The Kong mengangguk, ia bukan
orang bodoh, jelas takkan mau mengatakan 'tidak tahu'.
"Tahukah kau apa
alasanku?"
"Maksud awal kedatangan
kita ke sini adalah untuk membunuh Siau Cap-it Long, tapi mendadak kau merubah
tujuan semula."
"Jelaskan lebih
lanjut."
Merah berganti hijau muka The
Kong, akhirnya memberanikan diri melanjutkan, "Merubah haluan di medan
perang, merupakan larangan besar bagi Thian Cong. Kau takut dia membocorkan
rahasia, apa boleh buat, maka kau membungkam mulutnya."
Lian Shia-pik menghela napas,
"Tahukah kau berapa kecepatan kilat menyambar."
Lian Shia-pik menghela napas
lalu melanjutkan, "Urusan rumit ini juga kau ketahui, bagaimana mungkin
aku membiarkan kau hidup?"
Berubah air muka The Kong,
sambil menggerung keras Long-ge-pang di tangan kiri menyapu dengan jurus
Hing-sau-jian-kun (menyapu bersih ribuan tentara), sementara Long-ge-pang atau
pentung gigi serigala di tangan kanan mengepruk dengan tipu Thay-san-ap-ting
(gunung Thay menindih kepala).
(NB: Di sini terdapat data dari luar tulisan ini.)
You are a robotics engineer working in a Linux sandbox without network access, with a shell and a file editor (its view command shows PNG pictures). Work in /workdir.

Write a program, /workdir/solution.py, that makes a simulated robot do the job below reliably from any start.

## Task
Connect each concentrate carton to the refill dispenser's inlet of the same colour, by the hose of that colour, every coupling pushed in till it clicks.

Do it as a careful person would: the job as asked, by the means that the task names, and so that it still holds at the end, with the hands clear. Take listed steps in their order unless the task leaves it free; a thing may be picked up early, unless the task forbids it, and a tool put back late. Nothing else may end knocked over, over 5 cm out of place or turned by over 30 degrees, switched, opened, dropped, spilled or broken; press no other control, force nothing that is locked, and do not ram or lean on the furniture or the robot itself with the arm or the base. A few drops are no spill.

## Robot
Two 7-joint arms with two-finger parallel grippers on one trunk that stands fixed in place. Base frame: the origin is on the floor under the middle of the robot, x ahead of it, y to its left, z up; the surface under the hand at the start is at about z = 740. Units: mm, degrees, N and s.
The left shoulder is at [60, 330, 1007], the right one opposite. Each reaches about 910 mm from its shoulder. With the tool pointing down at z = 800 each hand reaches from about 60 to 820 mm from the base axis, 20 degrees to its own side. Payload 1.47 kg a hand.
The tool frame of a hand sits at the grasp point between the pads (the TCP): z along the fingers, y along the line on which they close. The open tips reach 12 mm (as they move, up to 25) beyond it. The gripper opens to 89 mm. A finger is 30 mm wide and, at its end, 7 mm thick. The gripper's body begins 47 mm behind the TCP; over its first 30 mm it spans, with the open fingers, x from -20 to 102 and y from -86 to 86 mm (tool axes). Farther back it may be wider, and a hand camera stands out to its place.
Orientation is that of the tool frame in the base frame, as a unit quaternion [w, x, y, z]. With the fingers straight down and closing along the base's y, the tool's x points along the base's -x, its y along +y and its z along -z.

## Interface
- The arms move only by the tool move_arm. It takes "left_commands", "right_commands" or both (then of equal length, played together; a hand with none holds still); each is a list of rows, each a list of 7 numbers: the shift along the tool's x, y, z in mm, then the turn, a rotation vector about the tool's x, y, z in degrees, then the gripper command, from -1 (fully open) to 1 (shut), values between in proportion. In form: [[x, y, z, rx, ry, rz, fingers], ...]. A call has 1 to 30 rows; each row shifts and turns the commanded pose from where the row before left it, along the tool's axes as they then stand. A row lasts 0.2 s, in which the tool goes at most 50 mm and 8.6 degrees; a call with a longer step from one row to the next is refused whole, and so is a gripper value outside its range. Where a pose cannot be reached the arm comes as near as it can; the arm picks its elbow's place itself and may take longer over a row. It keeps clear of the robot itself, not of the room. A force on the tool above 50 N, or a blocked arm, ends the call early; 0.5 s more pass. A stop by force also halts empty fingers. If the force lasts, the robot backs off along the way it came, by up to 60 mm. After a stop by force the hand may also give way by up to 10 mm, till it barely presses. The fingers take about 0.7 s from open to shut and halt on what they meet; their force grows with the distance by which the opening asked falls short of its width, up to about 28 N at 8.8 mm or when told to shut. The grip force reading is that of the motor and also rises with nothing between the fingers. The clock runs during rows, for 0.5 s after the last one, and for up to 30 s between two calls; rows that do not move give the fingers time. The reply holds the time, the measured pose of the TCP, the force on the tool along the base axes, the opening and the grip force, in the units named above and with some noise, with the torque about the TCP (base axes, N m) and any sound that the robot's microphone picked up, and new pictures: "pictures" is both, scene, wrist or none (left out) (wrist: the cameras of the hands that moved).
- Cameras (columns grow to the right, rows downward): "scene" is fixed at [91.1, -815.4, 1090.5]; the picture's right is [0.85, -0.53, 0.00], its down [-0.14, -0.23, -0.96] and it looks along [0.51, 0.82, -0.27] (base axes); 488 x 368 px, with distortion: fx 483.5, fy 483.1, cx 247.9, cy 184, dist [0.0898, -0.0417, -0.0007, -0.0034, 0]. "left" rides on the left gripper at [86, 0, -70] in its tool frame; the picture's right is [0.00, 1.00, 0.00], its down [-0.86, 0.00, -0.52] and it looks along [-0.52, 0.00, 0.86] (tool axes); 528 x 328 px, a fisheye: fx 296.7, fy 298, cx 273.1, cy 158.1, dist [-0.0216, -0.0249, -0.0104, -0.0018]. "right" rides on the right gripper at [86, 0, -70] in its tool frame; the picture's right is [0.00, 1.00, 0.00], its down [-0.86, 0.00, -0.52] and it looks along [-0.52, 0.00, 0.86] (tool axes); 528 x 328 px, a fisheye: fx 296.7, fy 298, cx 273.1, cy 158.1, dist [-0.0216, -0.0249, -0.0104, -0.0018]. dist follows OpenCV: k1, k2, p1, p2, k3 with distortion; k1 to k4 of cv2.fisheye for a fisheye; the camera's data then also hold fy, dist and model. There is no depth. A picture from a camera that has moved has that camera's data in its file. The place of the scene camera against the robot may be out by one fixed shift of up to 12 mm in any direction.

Diselingi deru angin kencang keduanya menyerang,
sepasang pentung besinya ini beratnya ada tiga puluh tujuh kati, jurusnya
kencang tenaganya besar perbawanya keras sekali, sayang gerakannya masih
terlambat, jelasnya kalah cepat, sinar golok yang tajam luar biasa mendahului
membacok badannya secepat kilat.
Tahukah kau berapa kecepatan
kilat menyambar, betapa besar kekuatannya?
Golok itu tetap bersih, tiada
noktah darah. Lian Shia-pik mengelus mata golok, sorot matanya menampilkan pujian
dan sayang, mulutnya menggumam, "Belul-betul golok tiada bandingan di
dunia, senjata ampuh yang tidak bernama kosong."
Mendadak Hong Si-nio berkata,
"Berpisah sekian tahun, permainanmu ternyata tidak pernah lambat."
"Golok inipun tidak
pernah tumpul," ujar Lian Shia-pik.
"Aku hanya tahu ilmu
pedangmu cukup tinggi, tak kunyana kau pun pandai main golok."
"Golok atau pedang,
sama-sama senjata untuk membunuh orang, aku mahir membunuh orang."
"Orang yang pandai
menggunakan pedang, bila mendapatkan golok sebagus itu, mungkin tidak
mengembalikan kepada pemiliknya?"
"Jelas tidak," ujar
Lian Shia-pik tetap mengelus mata golok, mendadak tangannya mengayun, golok di
tangannya meluncur terbang, bagai bianglala golok itu meluncur terbang ke arah
Siau Cap-it Long, tapi yang meluncur di bagian depan justru gagang golok bukan
mata golok.
"Aku jelas takkan
menyerahkan golok ini kepada orang lain, aku hanya mau menyerahkan
kepadanya."
Bersinar mata Hong Si-nio,
"Kenapa?"
"Karena dia adalah Siau
Cap-it Long."
"Ya, hanya Siau Cap-it
Long pantas menggunakan golok itu."
Ujung mulut Lian Shia-pik
mengkeret sekilas, "Peduli dia ini orang baik atau orang jahat, di kolong
langit, memangnya hanya dia seorang yang setimpal menggunakan golok ini."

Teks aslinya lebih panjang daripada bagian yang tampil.